Когда-то В. Астафьев характерно сказал о Чехове, а заодно и о себе: "Слишком тихий интеллигентный Чехов – не мой писатель. Я люблю ярких, броских, люблю бесовщину". Но всему свое время. С годами Виктор Астафьев все же иначе стал воспринимать Божий мир. Какая мудрость появилась у него в конце жизни – особенно в размышлениях о тайне человеческой судьбы и смерти. О гибели столь близкого ему по духу поэта Николая Рубцова Астафьев в 2000 году сказал замечательные слова: "Человеческие сплетения судеб, что вы-то есть? Кто же, когда прочтет, разгадает, объяснит? О, Господи! Прости всех нас за грехи наши тяжкие и не забудь про ту всеми гонимую женщину, наедине живущую в глухой, болотистой Вологодчине, ставшую уже бабушкой, не оставляй ее вовсе без призора. Ты милосерд. Ты все и всех понимаешь. Нам же, с нашим незрелым разумом, этой неслыханной трагедии людской не понять, не объяснить, даже не отмолить - мы никудышние судьи, все судим не по закону Всевышнего, а по Кодексу РСФСР, сотворенному еще безбожниками коммунистами. Нам не дано над злобой своей подняться.
Главное и самое болезненное, о чем свидетельствуют стихи Людмилы Дербиной, - она любила, любит и не перестанет любить так чудовищно погубленного ею человека. Вот эту-то тайну как понять? Как объяснить? Каяться? Но вся ее книга стихов и есть раскаяние, самобичевание, непроходящая боль и мука, вечная мука. Было бы, наверное, легче наложить на себя руки и отрешиться разом ото всего. Но Бог велит этой женщине до дна испить чашу страдания, до конца отмучиться за тот тягчайший грех, который она на себя взвалила.

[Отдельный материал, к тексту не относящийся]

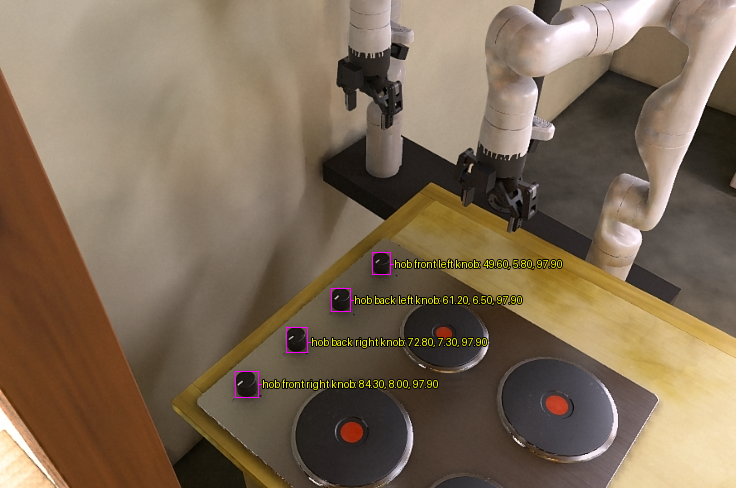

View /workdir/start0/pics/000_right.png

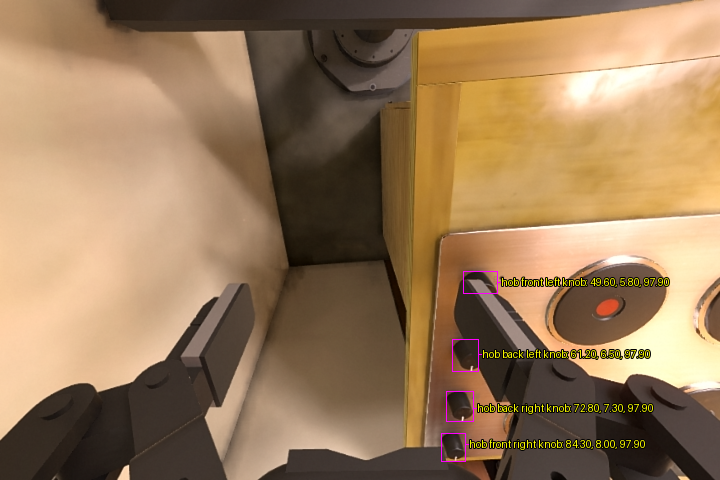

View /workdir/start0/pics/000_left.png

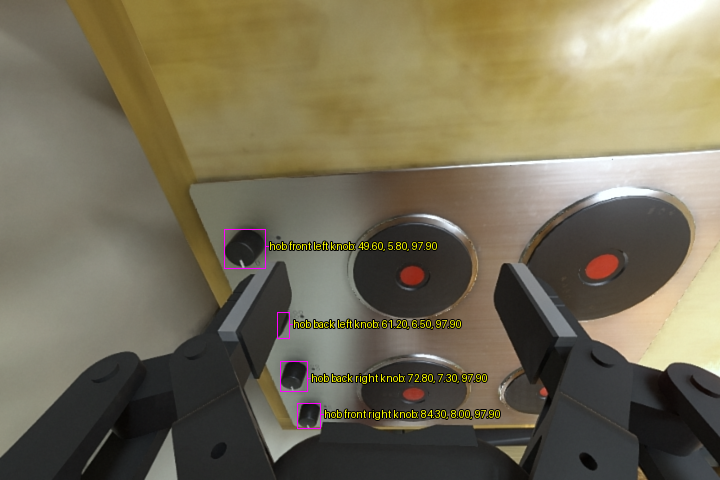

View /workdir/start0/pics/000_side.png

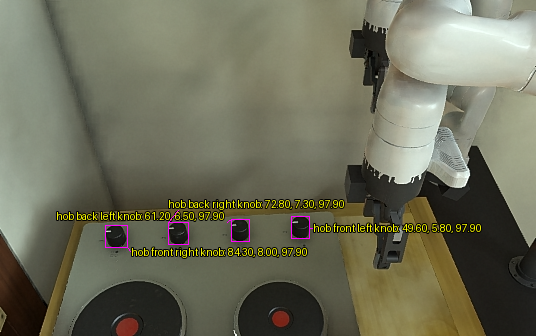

Пройдут годы. Посмертная слава поэта Рубцова будет на Руси повсеместная, пусть и не очень громкая. Найдется у вологодского поэта много друзей, биографов и поклонников. Они начнут Николая Рубцова возносить до небес, издадут роскошно книги поэта. Не мечталось Рубцову такое отношение к себе при жизни. Все чаще и чаще станут называть Николая Рубцова великим, иногда и гениальным поэтом. Да, в таких стихах, как: "Я буду скакать по холмам задремавшей отчизны", "Видение на холме", "Добрый Филя", "Шумит Катунь", "Прощальное", "Вечерние стихи", "В гостях", "Философские стихи" и в последнем, в чемодане найденном, откровении века: "Село стоит на правом берегу" - он почти восходит до гениальности. Но все же лучшие стихи поэта говорят об огромных, не реализованных возможностях. Он уже пробовал себя в прозе, он приближался к Богу, реденько и потаенно ходил в церковь, застенчиво молился.
Душа его жаждала просветления, жизнь - успокоения. Но она, жизнь, повторюсь, плохо доглядывает талантливых людей. И Господь, наградив человека дарованием, как бы мучает, испытует его этим. И чем больше оно, дарование, тем большие муки и метания человека.
Есть у известного современного скульптора изваянная фигура Сергия Радонежского, установленная на зеленом холме средь зеленой поляны возле Сергиева Посада. В середке фигуры святого не зародышем, но смиренным ангелочком таится маленький, чистый мальчик. Эту идею скульптор заимствовал у древних ваятелей, от старых православных икон.
Вот и в поэте Николае Рубцове помещался этот светлый, непорочный ангелочек, оберегал его от многих пороков, удерживал от совсем уж поганых и безрассудных поступков, но не всегда справлялся со своей задачей. Однажды ангелочек-хранитель упорхнул куда-то, может, в голубые небеса подался - почистить крылышки от скверны нашей жизни, от экологической грязи, и тот архаровец, детдомовский удалец, взял вверх над метущейся, ранимой душой поэта, подтолкнул его к гибельной черте, на краю которой он бывал уже не раз.
Свершилась еще одна трагедия в русской литературе, убыла и обеднилась жизнь на Руси, умолкнул, так и не набравший своей высоты, пронзительно русский национальный певец".
Сказано как будто не только о Николае Рубцове, но и о самом себе. Поздно заговорил Виктор Астафьев церковным мудрым языком. Но ведь заговорил. Отверзлись уста! Так нам ли судить его, работника одиннадцатого часа?